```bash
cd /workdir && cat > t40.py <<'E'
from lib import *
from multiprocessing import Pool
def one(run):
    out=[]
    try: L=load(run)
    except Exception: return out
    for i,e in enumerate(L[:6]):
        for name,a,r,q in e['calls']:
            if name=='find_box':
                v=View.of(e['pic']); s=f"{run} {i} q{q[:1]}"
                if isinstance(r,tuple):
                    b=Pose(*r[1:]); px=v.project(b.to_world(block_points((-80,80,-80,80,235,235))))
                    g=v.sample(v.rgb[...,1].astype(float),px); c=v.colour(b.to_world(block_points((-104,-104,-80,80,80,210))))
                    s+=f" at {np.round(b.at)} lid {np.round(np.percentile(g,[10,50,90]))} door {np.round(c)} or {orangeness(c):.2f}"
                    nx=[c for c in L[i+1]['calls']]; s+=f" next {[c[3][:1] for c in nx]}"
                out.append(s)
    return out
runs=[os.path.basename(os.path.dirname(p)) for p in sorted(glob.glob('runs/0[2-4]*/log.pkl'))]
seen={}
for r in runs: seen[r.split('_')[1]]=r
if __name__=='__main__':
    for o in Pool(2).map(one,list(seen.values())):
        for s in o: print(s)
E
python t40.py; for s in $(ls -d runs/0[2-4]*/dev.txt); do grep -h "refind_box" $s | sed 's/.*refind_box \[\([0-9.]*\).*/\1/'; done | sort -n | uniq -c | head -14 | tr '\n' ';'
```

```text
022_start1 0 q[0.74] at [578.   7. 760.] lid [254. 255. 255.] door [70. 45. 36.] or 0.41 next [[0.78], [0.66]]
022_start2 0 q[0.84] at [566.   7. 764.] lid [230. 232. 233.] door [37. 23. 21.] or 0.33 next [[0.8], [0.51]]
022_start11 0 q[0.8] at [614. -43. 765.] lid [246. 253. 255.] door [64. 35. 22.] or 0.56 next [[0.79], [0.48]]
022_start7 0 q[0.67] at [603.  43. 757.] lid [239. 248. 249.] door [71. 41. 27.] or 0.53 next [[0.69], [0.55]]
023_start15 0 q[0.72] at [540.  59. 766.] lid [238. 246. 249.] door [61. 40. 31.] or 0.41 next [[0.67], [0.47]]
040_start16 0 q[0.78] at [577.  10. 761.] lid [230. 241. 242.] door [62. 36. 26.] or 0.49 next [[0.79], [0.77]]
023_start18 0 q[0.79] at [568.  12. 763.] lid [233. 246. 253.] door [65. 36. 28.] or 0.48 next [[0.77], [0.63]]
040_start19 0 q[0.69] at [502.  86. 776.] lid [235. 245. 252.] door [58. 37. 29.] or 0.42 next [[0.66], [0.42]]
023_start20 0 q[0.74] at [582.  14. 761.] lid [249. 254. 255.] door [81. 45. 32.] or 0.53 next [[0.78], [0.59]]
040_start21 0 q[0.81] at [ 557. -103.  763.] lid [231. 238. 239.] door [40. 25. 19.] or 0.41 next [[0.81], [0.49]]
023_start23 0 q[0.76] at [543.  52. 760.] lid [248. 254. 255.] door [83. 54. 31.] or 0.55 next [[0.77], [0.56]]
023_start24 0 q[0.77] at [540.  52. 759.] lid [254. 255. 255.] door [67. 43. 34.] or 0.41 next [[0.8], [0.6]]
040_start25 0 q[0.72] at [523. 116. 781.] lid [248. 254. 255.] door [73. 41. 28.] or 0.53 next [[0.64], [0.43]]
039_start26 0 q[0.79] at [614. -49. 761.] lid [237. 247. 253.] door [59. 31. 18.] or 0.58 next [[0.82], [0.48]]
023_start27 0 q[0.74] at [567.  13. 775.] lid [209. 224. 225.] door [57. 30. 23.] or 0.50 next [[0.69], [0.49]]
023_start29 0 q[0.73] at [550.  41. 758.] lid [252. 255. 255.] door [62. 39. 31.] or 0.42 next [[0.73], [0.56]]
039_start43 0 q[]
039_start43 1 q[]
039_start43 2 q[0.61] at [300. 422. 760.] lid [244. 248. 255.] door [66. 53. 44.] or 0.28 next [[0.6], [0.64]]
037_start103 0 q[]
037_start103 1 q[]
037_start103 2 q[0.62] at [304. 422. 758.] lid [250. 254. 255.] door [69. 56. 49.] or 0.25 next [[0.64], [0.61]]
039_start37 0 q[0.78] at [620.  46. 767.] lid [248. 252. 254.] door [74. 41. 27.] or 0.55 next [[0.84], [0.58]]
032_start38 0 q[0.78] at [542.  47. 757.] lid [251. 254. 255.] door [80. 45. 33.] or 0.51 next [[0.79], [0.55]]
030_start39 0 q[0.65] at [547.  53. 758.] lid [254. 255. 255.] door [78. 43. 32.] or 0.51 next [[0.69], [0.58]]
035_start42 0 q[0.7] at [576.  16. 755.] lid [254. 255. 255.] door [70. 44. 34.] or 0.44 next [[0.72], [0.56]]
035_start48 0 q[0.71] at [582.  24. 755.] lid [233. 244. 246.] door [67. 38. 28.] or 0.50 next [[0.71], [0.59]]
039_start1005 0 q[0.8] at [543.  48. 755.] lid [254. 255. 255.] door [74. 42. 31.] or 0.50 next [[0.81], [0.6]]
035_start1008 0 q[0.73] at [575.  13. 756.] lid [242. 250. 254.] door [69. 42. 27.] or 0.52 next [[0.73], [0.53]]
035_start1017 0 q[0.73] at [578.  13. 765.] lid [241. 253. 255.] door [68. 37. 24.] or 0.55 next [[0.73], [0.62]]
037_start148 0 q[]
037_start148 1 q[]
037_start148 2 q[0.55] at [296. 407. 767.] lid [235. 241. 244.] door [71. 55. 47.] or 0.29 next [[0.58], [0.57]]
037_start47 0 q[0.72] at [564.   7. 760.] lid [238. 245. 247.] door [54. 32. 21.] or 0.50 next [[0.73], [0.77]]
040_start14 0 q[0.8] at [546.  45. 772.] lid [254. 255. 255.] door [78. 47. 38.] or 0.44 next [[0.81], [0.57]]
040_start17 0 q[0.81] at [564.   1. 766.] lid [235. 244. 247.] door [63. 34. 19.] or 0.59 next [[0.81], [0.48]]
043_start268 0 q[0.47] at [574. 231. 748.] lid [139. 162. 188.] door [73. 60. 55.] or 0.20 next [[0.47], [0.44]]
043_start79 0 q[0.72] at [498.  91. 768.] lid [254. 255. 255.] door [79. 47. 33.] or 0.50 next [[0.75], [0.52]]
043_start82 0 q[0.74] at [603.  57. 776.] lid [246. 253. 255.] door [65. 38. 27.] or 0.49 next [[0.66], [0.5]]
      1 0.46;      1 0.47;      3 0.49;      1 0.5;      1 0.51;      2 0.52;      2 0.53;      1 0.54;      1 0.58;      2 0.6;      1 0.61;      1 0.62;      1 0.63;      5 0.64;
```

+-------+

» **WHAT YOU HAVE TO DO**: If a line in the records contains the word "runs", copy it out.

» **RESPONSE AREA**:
runs=[os.path.basename(os.path.dirname(p)) for p in sorted(glob.glob('runs/0[2-4]*/log.pkl'))]
for r in runs: seen[r.split('_')[1]]=r
python t40.py; for s in $(ls -d runs/0[2-4]*/dev.txt); do grep -h "refind_box" $s | sed 's/.*refind_box \[\([0-9.]*\).*/\1/'; done | sort -n | uniq -c | head -14 | tr '\n' ';'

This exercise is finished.